Navigation – Plan du site

AccueilNuméros114Comptes rendusPablo Emilio Pérez-Mallaína, Las ...

Comptes rendus

Pablo Emilio Pérez-Mallaína, Las atarazanas de Sevilla

Editorial Universidad de Sevilla-Ayuntamiento de Sevilla-ICAS-Diputación de Sevilla, Sevilla, 2019, 773 p.
Michel Bertrand
p. 171-173
Référence(s) :

Pablo Emilio Pérez-Mallaína, Las atarazanas de Sevilla, Editorial Universidad de Sevilla-Ayuntamiento de Sevilla-ICAS-Diputación de Sevilla, Sevilla, 2019, 773 p.

Texte intégral

1Le grand spécialiste de l’histoire de la mer et de ses gens, internationalement reconnu, qu’est Pablo Emilio Pérez-Mallaína aborde, avec ce nouveau livre, un aspect jusqu’alors assez négligé par les spécialistes de l’histoire maritime pluriséculaire de Séville. Pourtant, les atarazanas de la ville – immense ensemble de constructions à usage « industriel » autant que militaire dont l’origine remonte au xiiie siècle – ne sont rien moins que l’Arsenal des Galères du port. Ces dernières, qui avaient pour mission d’assurer le contrôle du détroit de Gibraltar, entretiennent un lien fort avec l’histoire maritime de la ville. Simple lieu de construction et de maintenance de ces navires de guerre au rôle stratégique jusqu’à la fin du Moyen Âge, elles voient leur fonction changer radicalement en 1493 lors du retour triomphant de Christophe Colomb de son premier voyage aux Indes. À compter de cette date, et alors que le rôle des galères décline progressivement tout au long du xvie siècle, l’histoire des atarazanas sévillanes change de cap : dorénavant, elles incarnent par excellence l’espace urbain que la ville dédie aux relations transatlantiques.

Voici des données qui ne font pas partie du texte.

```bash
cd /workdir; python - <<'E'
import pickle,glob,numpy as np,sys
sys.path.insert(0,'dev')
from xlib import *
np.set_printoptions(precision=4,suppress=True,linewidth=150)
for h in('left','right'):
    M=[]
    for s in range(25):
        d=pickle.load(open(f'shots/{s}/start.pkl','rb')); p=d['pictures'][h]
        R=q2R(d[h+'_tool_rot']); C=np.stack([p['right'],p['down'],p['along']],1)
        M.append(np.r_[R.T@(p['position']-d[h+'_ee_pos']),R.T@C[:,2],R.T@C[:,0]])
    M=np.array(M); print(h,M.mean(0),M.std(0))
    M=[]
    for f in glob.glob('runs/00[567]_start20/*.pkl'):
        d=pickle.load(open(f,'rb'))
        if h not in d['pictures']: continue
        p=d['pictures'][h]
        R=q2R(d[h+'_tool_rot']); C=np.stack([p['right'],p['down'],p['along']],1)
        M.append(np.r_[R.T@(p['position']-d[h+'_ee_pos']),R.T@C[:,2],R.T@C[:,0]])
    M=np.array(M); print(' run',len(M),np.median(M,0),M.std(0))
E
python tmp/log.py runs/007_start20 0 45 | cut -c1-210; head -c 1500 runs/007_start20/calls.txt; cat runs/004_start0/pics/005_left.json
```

2Dès sa création en 1503, la Casa de la Contratación s’installe dans ces immenses entrepôts situés sur les berges du Guadalquivir couvrant une surface supérieure à 62 000 m2. Même si elle n’y reste pas – elle est rapidement déplacée dans les Reales Alcazares –, ces hangars n’en deviennent pas moins le lieu où les marchandises, arrivant de ou en partance pour l’Amérique, sont entreposées et placées sous la surveillance des Alcaídes de l’Alcazar de Séville. Ces milliers de mètres carrés disponibles, remarquablement situés et dotés d’un accès direct au port, se revalorisent aussitôt. Leurs responsables se chargent de les louer fort cher à tous ceux qui s’intéressent ou participent au commerce colonial. Bien plus même, ils n’hésitent pas à transformer ces vastes terrains en lieux d’habitation, profitant de la vigueur d’une demande suscitée par une activité économique rapidement florissante.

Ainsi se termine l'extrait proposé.